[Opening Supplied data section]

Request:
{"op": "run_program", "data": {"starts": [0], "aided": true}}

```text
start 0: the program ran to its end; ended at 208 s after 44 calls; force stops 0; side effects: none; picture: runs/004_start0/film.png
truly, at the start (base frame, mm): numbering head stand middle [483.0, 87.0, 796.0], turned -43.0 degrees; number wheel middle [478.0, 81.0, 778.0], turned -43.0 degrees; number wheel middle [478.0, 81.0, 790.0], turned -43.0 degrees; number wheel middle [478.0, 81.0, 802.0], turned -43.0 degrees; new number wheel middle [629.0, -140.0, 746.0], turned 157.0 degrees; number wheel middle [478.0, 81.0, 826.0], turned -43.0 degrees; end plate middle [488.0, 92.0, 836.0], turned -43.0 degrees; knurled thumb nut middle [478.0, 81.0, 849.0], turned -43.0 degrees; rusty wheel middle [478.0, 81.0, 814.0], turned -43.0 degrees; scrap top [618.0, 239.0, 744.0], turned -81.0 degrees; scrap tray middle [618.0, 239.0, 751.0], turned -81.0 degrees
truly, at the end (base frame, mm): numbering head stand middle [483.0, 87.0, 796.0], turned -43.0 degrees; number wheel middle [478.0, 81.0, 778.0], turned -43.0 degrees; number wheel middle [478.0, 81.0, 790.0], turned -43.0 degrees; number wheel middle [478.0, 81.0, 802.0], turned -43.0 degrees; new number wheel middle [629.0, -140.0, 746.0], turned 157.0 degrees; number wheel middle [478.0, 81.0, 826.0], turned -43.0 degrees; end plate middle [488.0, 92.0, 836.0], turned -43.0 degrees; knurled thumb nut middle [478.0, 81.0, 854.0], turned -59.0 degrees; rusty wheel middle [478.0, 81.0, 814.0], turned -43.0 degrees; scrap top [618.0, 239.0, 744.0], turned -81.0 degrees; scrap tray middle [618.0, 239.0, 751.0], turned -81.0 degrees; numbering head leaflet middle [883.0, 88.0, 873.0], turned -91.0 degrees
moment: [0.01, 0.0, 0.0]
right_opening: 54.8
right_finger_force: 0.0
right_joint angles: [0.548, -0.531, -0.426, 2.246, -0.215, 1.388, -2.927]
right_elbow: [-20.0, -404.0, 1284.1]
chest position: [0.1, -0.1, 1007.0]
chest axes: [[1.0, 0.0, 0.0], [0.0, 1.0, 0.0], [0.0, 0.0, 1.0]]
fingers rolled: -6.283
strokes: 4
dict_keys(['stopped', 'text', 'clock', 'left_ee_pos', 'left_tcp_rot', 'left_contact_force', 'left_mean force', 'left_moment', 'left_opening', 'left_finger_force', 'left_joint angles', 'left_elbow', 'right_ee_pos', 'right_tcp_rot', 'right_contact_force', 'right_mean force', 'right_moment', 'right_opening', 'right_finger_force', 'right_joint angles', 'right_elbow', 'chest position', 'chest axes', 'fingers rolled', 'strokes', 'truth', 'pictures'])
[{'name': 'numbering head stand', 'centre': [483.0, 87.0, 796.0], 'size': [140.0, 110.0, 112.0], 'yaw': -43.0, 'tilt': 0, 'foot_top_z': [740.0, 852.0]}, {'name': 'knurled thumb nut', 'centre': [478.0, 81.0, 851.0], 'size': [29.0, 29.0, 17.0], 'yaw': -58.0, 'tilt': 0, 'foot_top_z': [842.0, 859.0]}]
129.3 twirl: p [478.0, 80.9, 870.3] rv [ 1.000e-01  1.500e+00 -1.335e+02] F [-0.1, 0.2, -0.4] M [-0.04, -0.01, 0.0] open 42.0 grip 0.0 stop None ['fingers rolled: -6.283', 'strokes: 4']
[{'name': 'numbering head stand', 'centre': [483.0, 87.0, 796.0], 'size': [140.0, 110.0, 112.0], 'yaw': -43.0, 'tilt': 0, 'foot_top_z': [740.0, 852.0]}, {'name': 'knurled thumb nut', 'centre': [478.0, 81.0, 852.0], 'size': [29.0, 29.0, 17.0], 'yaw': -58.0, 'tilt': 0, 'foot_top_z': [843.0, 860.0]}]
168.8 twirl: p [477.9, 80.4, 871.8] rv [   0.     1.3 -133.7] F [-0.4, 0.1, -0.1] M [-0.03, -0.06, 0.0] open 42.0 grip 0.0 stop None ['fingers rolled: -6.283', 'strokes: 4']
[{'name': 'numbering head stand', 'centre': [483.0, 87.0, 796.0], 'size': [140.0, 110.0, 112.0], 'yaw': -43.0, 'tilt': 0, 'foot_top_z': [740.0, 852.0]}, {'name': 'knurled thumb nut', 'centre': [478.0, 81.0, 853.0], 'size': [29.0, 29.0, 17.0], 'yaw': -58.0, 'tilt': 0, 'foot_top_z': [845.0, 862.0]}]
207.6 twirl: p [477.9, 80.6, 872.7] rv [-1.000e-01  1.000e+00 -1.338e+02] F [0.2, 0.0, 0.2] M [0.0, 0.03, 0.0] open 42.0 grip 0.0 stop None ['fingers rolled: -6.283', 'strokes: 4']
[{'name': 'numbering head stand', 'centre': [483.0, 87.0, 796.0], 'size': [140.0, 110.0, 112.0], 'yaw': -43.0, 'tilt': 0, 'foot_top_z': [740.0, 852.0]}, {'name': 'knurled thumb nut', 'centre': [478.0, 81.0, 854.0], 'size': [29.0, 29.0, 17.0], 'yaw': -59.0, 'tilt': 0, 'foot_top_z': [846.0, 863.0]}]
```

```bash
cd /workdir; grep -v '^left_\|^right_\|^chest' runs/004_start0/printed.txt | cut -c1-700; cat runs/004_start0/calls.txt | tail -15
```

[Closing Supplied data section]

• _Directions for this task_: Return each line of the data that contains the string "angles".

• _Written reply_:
right_joint angles: [0.548, -0.531, -0.426, 2.246, -0.215, 1.388, -2.927]
dict_keys(['stopped', 'text', 'clock', 'left_ee_pos', 'left_tcp_rot', 'left_contact_force', 'left_mean force', 'left_moment', 'left_opening', 'left_finger_force', 'left_joint angles', 'left_elbow', 'right_ee_pos', 'right_tcp_rot', 'right_contact_force', 'right_mean force', 'right_moment', 'right_opening', 'right_finger_force', 'right_joint angles', 'right_elbow', 'chest position', 'chest axes', 'fingers rolled', 'strokes', 'truth', 'pictures'])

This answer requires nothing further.